BOSTON – Janitors in the Boston area entered their third week of striking the office building cleaning contractors with continued picket lines, marches, demonstrations and acts of civil disobedience to call attention to their plight and some victories.

Declarations and actions supporting the janitors, members of Service Employees International Union Local 615/254, continue to grow as the union went out on strike after months of negotiations with the Maintenance Contractors of New England, an association of 30 cleaning companies.

The union says that janitors in Massachusetts and Rhode Island are behind what their counterparts get in wages and benefits in other major cities throughout the country.

The union is using a comment reported in the Boston Herald by the negotiator for the Maintenance Contractors of New England, James Canavan, that the janitors “seem to cling to the idea they want to see more full-time jobs with more people having health insurance,” as a way to show the thinking of the cleaning companies. Canavan is a vice-president of Unicco Service Company, the largest cleaning company in the area.

Fourteen supporters of the janitors were arrested Oct. 10 in downtown Boston. Among those arrested were State Rep. Jarrett Barrios, who is running for the State Senate, and Gary Dotterman, candidate for the Boston City Council from the Allston-Brighton area. Dotterman echoed Barrios’ statement that public officials must support workers’ rights.

In a major symbolic victory, Acting Governor Jane Swift announced on Oct. 9 that the Commonwealth of Massachusetts would cancel its cleaning contract with Unicco because of its refusal to extend health benefits to more workers and failure to provide more opportunities to move into full-time positions. Swift said that the cleaning contract would be put out to bid and that preference would be given to companies that provide more health insurance and full-time work. Swift urged other building owners to take action, saying that those “who contract with the cleaning companies … be very clear about what our expectations are.”

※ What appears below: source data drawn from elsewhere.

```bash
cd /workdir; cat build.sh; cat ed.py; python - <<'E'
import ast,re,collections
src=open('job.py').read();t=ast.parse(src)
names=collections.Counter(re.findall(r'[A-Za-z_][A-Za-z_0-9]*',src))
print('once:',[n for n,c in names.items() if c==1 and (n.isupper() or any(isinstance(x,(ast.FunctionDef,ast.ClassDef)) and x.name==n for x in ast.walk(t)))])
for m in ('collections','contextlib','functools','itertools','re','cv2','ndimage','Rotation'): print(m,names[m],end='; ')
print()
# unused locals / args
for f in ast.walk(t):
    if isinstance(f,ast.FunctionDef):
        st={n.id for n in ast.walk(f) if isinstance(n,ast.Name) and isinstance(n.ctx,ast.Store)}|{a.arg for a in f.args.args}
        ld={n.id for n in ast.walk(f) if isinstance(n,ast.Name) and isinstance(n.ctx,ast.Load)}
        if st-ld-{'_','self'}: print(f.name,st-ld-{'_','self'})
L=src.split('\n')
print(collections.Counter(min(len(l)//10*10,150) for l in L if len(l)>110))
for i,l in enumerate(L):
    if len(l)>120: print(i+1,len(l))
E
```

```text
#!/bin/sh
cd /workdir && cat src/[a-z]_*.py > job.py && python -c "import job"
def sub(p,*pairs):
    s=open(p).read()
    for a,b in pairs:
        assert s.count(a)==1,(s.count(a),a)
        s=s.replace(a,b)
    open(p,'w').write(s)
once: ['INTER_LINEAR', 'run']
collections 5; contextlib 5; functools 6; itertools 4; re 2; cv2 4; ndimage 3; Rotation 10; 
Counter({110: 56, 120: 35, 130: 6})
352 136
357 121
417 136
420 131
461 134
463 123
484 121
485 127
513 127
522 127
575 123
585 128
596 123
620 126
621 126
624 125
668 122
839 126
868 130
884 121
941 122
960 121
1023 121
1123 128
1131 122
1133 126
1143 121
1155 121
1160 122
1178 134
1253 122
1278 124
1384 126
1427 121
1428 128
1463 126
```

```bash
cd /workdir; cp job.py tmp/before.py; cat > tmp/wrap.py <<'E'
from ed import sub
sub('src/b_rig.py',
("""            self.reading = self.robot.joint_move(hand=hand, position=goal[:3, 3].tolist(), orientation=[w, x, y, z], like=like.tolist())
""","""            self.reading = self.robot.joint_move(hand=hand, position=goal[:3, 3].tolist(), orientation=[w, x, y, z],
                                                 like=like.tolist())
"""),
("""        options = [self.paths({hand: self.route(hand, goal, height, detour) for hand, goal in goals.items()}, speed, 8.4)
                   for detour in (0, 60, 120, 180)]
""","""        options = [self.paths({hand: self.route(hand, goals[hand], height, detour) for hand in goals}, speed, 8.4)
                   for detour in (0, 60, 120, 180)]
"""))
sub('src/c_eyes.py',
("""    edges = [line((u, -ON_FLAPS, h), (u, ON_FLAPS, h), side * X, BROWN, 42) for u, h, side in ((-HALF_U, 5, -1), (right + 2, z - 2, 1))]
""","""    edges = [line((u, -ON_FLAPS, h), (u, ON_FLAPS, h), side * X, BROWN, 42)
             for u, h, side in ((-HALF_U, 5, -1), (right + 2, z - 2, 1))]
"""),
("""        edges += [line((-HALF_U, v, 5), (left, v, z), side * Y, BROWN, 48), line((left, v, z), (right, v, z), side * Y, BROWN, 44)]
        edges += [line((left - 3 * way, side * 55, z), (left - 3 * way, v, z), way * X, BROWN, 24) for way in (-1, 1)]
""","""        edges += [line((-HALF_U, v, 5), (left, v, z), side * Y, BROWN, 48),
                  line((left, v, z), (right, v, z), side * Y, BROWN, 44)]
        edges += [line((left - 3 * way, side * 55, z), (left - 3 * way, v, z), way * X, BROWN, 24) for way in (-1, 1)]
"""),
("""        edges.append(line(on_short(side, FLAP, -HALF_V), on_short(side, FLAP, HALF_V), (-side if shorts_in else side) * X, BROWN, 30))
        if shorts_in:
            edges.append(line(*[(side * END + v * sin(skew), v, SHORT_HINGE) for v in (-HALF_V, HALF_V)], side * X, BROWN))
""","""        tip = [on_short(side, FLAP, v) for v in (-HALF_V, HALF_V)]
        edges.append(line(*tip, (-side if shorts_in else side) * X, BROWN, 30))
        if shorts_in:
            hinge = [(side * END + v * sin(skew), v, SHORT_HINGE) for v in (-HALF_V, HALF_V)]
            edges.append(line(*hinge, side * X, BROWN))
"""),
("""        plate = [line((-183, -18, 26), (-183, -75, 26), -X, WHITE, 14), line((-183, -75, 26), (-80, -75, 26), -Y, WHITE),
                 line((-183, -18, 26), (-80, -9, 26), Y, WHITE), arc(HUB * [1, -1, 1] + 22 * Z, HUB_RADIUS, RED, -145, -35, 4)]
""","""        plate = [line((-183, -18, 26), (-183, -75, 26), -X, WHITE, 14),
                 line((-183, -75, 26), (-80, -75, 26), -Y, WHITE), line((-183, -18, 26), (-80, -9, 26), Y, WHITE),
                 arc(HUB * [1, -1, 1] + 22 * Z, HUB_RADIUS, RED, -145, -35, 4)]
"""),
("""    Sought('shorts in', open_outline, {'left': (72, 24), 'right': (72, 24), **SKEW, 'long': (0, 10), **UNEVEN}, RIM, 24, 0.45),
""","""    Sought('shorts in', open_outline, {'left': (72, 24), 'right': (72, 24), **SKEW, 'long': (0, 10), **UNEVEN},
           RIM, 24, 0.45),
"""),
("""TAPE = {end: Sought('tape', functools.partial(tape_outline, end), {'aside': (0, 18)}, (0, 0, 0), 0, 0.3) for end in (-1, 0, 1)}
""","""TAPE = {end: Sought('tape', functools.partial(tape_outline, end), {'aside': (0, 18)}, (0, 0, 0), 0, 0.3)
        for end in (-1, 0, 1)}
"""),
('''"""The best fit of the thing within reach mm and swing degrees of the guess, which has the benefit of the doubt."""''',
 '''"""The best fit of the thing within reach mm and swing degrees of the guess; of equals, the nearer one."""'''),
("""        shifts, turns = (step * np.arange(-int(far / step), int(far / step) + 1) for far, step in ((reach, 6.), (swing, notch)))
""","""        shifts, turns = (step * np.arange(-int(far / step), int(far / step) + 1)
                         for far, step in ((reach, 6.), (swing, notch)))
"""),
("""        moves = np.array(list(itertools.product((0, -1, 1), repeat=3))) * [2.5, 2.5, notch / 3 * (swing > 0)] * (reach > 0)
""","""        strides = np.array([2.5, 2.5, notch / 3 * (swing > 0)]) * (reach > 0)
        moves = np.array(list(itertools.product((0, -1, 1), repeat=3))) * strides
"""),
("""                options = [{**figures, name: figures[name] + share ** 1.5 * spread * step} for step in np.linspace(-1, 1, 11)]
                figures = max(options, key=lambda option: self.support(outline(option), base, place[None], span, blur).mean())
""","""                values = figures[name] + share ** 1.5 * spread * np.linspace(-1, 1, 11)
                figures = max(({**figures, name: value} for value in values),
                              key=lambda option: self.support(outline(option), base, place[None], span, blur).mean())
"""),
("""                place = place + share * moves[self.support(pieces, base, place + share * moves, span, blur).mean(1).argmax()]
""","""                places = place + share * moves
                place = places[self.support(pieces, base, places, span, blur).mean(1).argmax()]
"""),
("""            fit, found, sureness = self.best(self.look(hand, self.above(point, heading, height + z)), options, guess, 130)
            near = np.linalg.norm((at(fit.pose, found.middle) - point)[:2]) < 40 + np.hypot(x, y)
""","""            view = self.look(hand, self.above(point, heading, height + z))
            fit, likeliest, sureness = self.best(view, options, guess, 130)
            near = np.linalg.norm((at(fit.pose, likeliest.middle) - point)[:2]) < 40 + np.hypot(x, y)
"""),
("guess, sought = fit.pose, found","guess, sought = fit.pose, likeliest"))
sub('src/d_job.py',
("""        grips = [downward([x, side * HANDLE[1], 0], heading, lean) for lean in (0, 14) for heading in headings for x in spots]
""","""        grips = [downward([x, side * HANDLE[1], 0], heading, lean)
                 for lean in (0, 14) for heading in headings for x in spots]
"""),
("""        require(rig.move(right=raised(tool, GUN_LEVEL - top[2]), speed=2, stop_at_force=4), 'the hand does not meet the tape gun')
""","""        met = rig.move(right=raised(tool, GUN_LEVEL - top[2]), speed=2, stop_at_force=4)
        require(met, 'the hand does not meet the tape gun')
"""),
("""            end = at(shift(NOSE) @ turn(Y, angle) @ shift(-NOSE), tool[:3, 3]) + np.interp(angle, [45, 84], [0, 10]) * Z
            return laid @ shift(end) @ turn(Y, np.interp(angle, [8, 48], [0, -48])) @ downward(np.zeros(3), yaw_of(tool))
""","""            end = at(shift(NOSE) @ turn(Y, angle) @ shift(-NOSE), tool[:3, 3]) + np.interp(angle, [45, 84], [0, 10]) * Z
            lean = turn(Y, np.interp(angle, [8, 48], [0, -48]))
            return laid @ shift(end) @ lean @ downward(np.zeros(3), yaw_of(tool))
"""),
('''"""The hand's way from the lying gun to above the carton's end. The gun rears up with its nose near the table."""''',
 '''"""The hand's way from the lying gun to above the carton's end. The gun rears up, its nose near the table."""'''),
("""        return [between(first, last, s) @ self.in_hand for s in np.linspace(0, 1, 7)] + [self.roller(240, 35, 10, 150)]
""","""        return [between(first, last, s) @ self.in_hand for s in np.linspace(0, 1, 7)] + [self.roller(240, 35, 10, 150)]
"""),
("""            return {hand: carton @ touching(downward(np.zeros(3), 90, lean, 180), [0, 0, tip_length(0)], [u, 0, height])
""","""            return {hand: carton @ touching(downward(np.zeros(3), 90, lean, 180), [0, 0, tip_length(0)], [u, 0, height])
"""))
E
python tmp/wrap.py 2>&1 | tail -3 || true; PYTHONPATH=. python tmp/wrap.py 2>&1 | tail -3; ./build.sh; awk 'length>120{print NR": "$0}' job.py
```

The union janitors cancelled their plans to strike and picket the four state buildings cleaned by Unicco janitors. Many feared that state workers, who are represented by various unions, including SEIU, would refuse to cross the picket lines.

Previously, six cleaning companies broke ranks with the Maintenance Contractors of New England and agreed to lower the number of hours worked that would trigger health insurance coverage for their employees. These companies employ about one-fifth of the janitors represented by Local 615/254.

A number of building owners have publicly stated that they are willing to pay more for cleaning services so that the janitors would get their demands.

On Oct. 19, Massachusetts Jobs with Justice and SEIU are sponsoring a mass demonstration and march in support of the striking janitors, who are mostly women and immigrants. Other support demonstrations have taken place in a number of cities throughout the United States.